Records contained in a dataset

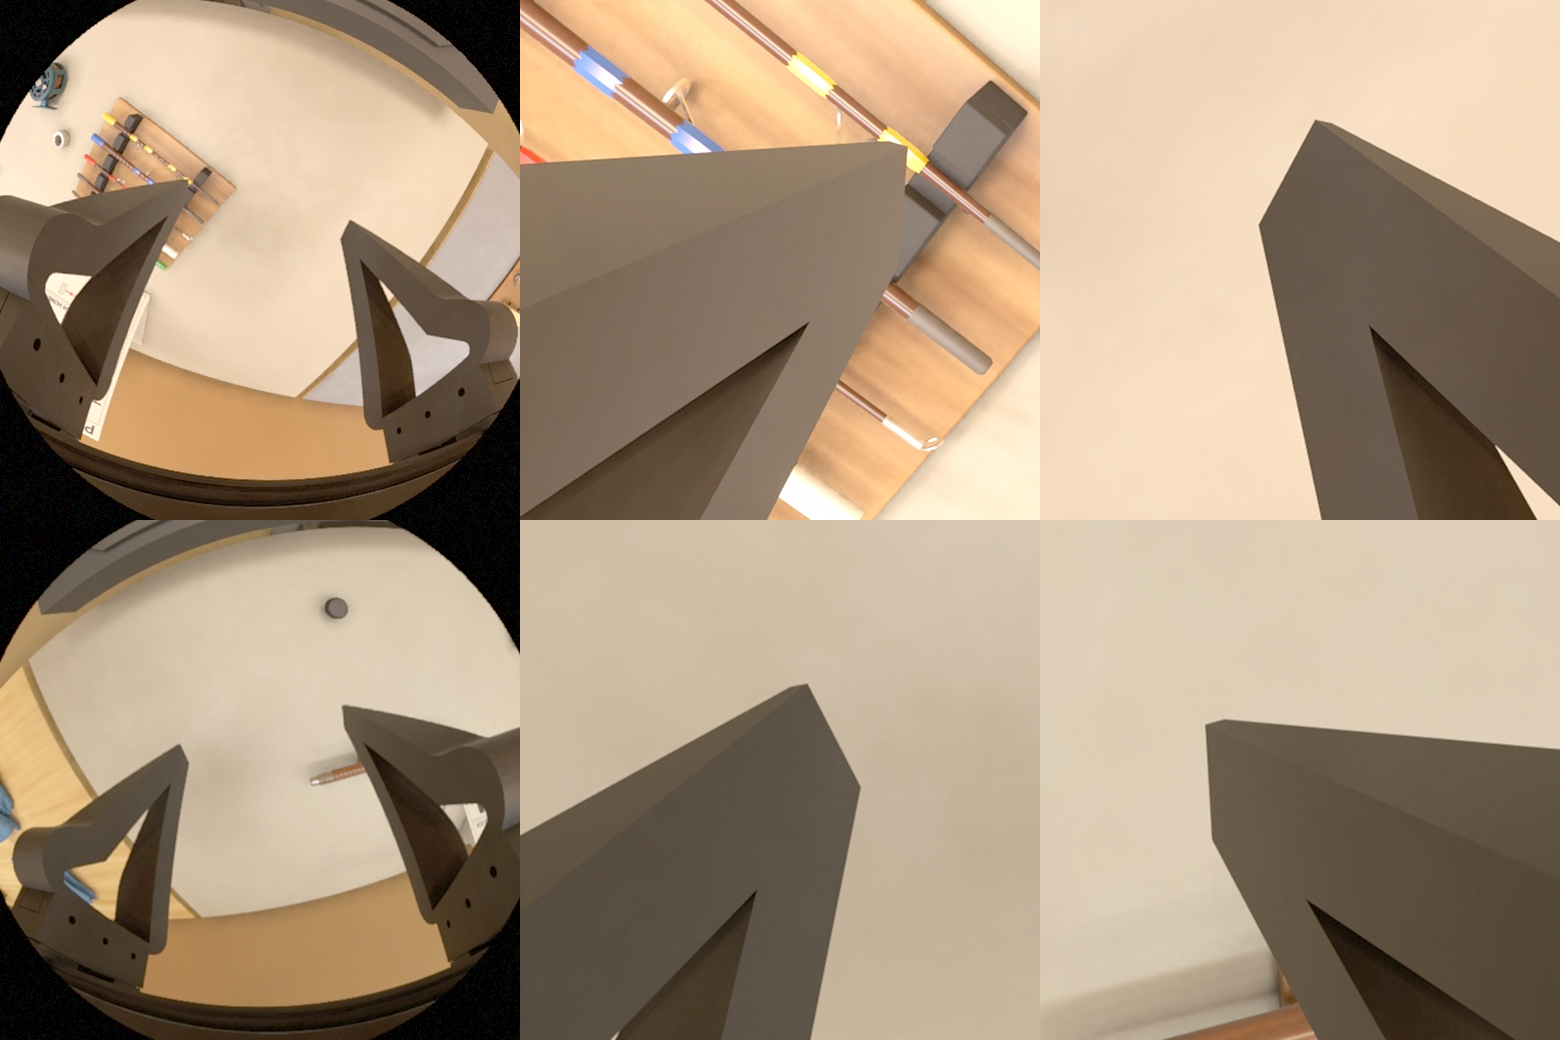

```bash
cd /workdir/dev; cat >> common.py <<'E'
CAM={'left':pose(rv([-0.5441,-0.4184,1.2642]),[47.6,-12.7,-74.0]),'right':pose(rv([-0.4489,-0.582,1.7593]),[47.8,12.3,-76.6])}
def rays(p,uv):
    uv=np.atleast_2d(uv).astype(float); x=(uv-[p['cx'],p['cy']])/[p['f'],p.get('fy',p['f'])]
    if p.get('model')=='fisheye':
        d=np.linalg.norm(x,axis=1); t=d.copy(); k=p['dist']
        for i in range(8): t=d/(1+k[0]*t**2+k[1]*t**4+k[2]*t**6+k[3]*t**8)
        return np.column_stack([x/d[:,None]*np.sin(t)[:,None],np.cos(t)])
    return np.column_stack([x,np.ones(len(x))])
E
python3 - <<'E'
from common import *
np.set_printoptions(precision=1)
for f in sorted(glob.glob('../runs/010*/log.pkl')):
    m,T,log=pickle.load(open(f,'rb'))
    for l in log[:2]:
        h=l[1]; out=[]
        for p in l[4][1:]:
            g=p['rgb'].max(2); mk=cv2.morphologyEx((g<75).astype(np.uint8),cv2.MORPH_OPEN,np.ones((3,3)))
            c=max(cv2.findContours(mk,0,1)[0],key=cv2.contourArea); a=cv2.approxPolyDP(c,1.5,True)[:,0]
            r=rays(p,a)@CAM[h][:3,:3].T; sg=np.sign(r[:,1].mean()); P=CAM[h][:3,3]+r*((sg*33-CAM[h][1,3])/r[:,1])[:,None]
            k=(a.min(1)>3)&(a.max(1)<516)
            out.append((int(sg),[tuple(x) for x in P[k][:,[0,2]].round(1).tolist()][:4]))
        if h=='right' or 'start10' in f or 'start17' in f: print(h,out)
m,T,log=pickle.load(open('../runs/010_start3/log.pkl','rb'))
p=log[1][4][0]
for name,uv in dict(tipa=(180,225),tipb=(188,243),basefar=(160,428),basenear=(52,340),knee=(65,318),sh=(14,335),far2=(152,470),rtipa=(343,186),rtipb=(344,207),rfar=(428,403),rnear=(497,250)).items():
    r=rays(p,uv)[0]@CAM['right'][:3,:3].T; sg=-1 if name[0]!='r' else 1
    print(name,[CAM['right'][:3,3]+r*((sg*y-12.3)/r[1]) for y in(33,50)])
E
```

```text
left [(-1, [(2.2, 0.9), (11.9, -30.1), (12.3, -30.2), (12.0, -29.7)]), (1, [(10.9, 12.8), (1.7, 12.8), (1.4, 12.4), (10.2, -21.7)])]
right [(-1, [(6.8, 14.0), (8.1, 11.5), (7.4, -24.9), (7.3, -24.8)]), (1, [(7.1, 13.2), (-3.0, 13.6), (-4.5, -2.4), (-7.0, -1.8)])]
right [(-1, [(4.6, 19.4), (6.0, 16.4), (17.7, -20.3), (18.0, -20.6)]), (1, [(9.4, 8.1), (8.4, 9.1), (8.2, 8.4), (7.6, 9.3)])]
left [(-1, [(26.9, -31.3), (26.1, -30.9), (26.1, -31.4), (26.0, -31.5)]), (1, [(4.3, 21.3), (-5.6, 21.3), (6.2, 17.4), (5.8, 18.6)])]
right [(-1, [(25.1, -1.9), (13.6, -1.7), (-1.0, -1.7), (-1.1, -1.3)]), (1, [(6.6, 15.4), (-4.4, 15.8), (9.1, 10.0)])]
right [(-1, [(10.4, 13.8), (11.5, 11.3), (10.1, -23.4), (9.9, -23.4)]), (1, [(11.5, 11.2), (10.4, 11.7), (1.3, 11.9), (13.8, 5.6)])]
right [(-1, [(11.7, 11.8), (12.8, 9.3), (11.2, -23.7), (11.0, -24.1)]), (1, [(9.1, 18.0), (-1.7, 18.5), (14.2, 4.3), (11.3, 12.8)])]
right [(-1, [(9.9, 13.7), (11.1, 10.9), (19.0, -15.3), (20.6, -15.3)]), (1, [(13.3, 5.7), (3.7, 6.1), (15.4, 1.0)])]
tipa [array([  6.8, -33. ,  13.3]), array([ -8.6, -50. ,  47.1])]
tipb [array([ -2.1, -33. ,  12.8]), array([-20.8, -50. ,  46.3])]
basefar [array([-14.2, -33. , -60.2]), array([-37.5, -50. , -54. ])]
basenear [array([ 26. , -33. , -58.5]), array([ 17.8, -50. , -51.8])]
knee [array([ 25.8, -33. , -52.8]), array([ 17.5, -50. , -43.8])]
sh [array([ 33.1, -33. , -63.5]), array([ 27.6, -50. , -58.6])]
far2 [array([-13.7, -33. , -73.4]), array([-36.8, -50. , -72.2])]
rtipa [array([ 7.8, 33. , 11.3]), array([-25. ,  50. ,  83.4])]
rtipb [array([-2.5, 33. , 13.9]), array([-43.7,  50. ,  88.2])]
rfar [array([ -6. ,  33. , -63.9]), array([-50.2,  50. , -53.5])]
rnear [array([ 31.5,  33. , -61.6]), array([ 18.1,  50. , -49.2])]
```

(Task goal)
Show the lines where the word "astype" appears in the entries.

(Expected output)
    uv=np.atleast_2d(uv).astype(float); x=(uv-[p['cx'],p['cy']])/[p['f'],p.get('fy',p['f'])]
            g=p['rgb'].max(2); mk=cv2.morphologyEx((g<75).astype(np.uint8),cv2.MORPH_OPEN,np.ones((3,3)))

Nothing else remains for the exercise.